M. Sarmış: Yani şehir uzun süre boş kalıyor. Sonra ne oluyor? Şimdiki halk buraya ne zaman ve nereden gelip yerleşiyor?
M. Önal: Bunların ataları, 19. yüzyılın ilk yarısında Irak'ın Felluce bölgesinden geliyor. Orada göçebe olarak yaşarken Osmanlı idaresi bunları burada zorunlu iskâna tabi tutuyor. Zaten bunu şimdikiler de biliyor, söylüyor. Geliyorlar ve şehrin harabelerinden topladıkları tuğlalarla bugün Harran'ın sembollerinden biri haline gelen konik kubbeli evleri yapıyorlar. Göçebe çadırlarına benzeyen bu mimari günümüzde Irak'ta, Suriye'de, hatta Suruç'ta bile görülüyor. Fakat kullanılan malzeme farklı. Suruç'takiler kerpiçten yapılırken buradakilerin malzemesi tuğla. Eski Harran'ın tuğlalarından 1000-1200 kadarını kullanarak o evlerin kubbelerini inşa ediyorlar. Aile üyelerinin sayısına göre de kubbeler çoğalıyor. 3 kubbeden 35 kubbeye kadar olan evler var. Buraların iklimine de uygun. Yüksek olduğu için yazın sıcağında serin oluyor. Kışın da sıcak.
M. Sarmış: Tarihten devam edecek olursak… Osmanlı'da köy veya mezra idi.
M. Önal: Önceleri evet.
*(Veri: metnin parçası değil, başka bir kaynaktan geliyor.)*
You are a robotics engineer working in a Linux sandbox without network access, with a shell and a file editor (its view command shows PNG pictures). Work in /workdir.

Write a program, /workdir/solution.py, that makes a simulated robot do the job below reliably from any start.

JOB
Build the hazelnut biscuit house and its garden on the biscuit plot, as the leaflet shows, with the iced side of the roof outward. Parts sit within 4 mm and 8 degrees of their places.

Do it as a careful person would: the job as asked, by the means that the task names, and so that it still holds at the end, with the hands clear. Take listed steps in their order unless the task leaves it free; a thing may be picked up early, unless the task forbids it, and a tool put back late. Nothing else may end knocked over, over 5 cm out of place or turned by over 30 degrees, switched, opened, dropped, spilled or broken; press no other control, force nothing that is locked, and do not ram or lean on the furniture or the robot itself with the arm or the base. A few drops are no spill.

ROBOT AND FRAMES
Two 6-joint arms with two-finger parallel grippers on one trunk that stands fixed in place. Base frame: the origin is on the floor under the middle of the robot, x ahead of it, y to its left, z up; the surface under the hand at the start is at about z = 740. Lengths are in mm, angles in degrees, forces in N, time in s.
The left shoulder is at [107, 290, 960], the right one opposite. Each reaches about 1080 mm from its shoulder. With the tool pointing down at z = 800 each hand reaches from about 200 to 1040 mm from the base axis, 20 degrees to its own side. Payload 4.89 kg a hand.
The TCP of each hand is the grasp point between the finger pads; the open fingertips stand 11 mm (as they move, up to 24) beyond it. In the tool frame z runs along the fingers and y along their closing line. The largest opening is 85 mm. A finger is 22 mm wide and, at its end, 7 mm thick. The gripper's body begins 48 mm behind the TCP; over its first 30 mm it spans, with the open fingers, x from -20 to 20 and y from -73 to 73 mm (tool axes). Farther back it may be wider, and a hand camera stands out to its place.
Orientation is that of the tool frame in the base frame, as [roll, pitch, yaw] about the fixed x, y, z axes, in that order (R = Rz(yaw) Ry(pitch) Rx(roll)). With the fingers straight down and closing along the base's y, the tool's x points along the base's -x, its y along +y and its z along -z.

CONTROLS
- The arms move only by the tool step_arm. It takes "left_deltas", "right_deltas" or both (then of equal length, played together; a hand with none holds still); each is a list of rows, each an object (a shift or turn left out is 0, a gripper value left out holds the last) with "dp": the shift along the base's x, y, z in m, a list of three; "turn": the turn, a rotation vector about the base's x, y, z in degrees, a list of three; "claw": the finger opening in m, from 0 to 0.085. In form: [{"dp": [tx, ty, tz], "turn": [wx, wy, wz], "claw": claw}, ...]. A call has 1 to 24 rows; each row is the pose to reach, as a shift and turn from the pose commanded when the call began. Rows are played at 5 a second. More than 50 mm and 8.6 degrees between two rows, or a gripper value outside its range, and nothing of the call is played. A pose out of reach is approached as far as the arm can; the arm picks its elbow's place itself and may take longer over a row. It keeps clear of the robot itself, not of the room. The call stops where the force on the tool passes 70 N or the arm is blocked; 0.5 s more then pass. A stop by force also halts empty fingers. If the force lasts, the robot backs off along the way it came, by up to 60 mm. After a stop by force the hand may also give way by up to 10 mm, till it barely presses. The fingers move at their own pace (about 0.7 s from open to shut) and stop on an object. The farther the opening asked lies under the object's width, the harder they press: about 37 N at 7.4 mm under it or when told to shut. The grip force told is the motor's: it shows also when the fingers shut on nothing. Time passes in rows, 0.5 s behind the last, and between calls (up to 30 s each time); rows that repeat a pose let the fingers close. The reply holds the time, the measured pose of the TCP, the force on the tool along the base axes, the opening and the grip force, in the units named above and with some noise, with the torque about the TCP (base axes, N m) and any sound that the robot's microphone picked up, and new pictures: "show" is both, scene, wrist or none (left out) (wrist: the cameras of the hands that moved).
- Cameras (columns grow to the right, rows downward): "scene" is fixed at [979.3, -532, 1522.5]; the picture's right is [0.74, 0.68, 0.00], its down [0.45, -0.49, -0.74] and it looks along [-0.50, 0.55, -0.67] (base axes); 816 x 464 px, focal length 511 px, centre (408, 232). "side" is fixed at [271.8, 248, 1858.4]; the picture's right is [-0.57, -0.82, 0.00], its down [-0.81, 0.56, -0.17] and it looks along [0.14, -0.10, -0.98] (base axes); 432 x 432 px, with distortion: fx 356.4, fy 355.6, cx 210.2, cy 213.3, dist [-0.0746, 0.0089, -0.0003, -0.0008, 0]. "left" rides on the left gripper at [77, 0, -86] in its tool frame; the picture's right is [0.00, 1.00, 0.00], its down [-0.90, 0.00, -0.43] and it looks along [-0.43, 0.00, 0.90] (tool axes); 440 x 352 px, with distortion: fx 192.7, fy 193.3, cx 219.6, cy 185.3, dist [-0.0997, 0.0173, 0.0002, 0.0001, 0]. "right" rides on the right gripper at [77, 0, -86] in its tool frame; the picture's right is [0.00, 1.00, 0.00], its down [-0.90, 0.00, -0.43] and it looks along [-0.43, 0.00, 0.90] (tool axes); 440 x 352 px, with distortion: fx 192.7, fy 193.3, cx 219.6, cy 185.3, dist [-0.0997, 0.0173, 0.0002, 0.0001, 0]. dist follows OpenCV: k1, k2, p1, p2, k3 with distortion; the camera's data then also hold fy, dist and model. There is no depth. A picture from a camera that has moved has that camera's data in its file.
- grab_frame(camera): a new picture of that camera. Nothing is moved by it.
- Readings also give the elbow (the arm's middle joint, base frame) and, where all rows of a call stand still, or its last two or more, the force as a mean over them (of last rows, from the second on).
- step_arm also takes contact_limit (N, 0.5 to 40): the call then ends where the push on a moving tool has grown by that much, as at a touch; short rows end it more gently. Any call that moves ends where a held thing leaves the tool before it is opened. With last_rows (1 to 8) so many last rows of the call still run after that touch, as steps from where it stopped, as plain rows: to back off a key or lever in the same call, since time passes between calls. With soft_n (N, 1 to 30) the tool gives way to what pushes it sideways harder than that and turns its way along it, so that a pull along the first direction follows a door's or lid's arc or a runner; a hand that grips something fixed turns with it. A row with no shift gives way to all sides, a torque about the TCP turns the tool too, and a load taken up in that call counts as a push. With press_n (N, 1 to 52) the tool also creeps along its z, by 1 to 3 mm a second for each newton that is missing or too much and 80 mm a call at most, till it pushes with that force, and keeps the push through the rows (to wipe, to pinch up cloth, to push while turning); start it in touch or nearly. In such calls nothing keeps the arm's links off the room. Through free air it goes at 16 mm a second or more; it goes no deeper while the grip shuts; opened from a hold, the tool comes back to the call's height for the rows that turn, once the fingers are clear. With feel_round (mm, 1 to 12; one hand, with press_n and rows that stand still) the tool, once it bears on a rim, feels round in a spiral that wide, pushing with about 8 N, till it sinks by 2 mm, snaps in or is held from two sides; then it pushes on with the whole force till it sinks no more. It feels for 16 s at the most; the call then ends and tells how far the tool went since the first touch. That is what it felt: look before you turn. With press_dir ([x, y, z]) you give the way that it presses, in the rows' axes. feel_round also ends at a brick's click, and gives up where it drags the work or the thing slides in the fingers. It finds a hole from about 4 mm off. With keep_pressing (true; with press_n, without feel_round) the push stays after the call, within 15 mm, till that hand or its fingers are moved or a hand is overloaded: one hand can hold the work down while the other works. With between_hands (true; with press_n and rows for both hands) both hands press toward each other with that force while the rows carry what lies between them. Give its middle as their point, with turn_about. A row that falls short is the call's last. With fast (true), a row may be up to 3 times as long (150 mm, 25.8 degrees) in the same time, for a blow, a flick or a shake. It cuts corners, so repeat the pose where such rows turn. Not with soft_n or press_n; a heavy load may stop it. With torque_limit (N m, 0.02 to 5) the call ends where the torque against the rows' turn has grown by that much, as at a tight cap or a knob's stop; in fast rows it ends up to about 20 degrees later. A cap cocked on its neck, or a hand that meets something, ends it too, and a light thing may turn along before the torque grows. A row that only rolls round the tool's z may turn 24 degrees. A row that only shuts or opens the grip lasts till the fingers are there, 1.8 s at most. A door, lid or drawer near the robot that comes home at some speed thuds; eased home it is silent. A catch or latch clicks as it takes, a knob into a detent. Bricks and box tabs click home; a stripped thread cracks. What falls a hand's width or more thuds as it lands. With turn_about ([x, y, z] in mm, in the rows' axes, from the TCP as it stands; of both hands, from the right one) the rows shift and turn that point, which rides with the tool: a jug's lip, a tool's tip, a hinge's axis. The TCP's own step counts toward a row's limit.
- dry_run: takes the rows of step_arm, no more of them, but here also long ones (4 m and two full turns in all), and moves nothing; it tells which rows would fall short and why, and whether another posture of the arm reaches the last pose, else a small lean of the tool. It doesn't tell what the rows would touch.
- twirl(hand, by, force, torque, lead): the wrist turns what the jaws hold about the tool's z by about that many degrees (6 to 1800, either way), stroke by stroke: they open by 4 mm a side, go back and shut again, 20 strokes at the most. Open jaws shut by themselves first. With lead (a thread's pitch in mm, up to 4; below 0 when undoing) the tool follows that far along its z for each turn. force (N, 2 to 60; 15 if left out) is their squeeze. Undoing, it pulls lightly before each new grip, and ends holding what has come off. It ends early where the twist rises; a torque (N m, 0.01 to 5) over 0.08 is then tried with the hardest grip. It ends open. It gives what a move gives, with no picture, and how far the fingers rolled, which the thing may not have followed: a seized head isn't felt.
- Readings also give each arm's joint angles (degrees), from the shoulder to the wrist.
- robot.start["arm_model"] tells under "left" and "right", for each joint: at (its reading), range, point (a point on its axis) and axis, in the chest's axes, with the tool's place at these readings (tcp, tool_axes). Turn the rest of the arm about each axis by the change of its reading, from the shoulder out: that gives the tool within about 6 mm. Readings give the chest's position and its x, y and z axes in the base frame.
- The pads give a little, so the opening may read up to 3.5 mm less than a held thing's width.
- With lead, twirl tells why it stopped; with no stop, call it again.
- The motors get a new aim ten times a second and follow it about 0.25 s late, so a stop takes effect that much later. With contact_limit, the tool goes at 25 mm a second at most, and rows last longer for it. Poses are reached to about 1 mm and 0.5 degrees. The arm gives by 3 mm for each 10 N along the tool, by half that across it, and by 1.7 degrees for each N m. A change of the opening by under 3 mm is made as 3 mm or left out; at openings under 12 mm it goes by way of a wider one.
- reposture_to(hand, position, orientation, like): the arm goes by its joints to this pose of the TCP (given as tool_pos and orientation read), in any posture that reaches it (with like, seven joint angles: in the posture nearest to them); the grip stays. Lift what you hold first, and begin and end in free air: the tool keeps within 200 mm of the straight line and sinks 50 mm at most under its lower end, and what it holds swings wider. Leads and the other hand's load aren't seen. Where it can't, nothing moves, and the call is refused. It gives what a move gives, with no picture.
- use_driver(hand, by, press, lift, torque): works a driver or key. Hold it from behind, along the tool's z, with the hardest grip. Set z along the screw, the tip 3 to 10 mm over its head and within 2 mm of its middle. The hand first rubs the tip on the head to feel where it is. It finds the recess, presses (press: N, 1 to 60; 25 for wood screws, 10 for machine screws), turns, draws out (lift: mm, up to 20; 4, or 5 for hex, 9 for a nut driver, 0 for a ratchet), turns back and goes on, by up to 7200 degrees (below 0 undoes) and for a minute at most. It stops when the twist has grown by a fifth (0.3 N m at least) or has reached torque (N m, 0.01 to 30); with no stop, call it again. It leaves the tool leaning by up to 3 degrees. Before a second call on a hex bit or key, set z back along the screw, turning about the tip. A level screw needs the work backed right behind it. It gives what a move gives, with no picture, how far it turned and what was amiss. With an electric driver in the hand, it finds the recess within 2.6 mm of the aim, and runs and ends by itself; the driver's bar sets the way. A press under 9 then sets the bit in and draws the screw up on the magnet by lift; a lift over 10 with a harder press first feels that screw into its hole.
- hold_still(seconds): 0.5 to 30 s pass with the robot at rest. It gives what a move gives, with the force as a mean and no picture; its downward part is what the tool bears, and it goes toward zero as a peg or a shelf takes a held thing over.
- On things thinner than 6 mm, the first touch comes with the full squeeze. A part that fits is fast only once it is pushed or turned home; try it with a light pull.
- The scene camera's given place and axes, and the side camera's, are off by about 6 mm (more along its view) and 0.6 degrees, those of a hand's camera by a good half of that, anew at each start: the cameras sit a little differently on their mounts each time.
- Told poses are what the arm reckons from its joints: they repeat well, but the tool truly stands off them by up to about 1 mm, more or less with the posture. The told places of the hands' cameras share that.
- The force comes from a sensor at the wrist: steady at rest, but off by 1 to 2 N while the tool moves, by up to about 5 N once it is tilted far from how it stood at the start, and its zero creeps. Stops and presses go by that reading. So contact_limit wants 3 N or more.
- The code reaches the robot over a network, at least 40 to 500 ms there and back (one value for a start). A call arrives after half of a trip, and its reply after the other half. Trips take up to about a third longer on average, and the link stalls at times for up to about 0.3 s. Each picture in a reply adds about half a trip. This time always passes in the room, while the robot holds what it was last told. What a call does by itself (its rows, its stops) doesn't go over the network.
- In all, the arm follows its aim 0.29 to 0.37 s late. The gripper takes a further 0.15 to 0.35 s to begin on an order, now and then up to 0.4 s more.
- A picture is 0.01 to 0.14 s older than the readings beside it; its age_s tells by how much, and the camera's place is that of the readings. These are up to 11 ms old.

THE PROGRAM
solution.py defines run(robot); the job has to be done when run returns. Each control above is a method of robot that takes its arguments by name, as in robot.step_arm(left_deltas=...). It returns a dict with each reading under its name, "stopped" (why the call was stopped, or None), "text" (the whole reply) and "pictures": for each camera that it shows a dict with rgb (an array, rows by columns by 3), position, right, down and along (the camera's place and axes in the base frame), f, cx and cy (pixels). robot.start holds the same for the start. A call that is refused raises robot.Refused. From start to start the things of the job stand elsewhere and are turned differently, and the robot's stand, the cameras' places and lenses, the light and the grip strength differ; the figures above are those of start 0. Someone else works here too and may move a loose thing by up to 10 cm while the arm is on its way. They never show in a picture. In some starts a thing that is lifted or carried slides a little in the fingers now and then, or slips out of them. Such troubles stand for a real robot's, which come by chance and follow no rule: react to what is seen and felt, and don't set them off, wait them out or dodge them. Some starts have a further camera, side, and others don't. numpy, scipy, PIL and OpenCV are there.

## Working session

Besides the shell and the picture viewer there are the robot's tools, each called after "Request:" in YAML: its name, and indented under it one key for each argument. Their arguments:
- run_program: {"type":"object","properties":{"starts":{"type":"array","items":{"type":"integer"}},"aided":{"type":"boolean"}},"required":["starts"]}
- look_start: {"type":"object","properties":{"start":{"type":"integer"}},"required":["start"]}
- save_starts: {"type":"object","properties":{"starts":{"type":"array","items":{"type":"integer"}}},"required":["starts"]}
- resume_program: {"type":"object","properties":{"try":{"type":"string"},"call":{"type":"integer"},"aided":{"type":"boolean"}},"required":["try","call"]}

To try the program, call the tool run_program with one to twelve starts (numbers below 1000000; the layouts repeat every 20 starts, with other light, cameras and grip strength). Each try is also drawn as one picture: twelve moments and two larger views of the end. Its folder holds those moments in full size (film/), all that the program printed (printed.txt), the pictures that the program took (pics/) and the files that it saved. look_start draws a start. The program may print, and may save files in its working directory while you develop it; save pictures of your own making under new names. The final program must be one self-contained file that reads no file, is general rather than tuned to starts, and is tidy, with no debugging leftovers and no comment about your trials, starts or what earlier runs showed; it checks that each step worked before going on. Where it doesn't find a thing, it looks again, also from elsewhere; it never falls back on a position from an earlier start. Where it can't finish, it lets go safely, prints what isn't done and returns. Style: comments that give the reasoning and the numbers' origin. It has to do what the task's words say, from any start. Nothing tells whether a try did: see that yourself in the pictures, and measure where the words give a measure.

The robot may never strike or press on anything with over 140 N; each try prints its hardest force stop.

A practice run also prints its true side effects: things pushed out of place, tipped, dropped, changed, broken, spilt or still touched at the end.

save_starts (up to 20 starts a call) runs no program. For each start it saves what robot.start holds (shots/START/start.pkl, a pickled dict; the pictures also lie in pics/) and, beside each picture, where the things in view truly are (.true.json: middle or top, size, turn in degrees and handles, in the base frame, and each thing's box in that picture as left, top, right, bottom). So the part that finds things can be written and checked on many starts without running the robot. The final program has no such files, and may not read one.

Ama Harran Kalesi kazısında bulduğumuz defter nüshalarında 1909 yılında Harran'ı kaza olarak görüyoruz. Anılan defter üzerinde Prof. Dr. Abdullah Ekinci hocamız çalışıyor.
M. Sarmış: Cumhuriyet dönemine geliyoruz.
M. Önal: Bu dönemde biraz büyümüş. Birkaç mahalle birleşmiş, kasaba olmuş. 1946 yılında Akçakale'ye bağlı bucak.
M. Sarmış: Nihayet ayrı bir ilçe oluyor.
M. Önal: Evet. 1987 yılında çıkarılan bir kanunla Harran ilçesi kuruluyor.
M. Sarmış: İyi mi oldu peki? Şimdi çok eleştiren var.
M. Önal: Aslında Harran Antik Kenti'nin altına dinamit konulmuş oluyor. Günümüzdeki betonlaşmanın sebebi de buranın ilçe olmasıdır. Çünkü bir tarafı birinci derece tarım alanı, bir tarafı birinci derece sit alanı. Bir yeri ilçe yapacağınız zaman oranın zamanla genişleyeceğini ve bunun sebep olacağı sonuçları hesaplamanız gerekir. O kararı alanların bunu hesaplamadığını düşünmek imkânsız. Demek ki "Ben yaptım, oldu." mantığıyla hareket edilmiş. Bunun sonucu da şimdiki durum. Hem birinci derece tarım alanları betonlaşıyor, hem birinci derece arkeolojik sit alanı betonarme evlerin istilasına uğramış durumda.
M. Sarmış: Şimdi, Harran'ın kurtuluşu ilçe merkezini buradan taşımaktır görüşünü dile getirenler var.
M. Önal: Aslında aklın yolu bir. Hemen 7-8 kilometre ötede Tektek Dağları var. İlçenin oraya taşınması gerekir. Tıpkı Halfeti gibi. Nasıl ki şimdi Eski Halfeti, Yeni Halfeti diyorsak, burada da öyle olur. Burası Eski Harran olarak kalır, üzerindeki betonarme yapılar ayıklanır. Öte tarafta da planlı bir Yeni Harran kurulur. Orası yapılaşma için gayet müsait. Hem de daha serin olur. Böylece ne tarım arazisi zarar görür, ne de sit alanları…
M. Sarmış: İnşallah! Şimdi olmazsa bile gelecek için bir ufuk olur.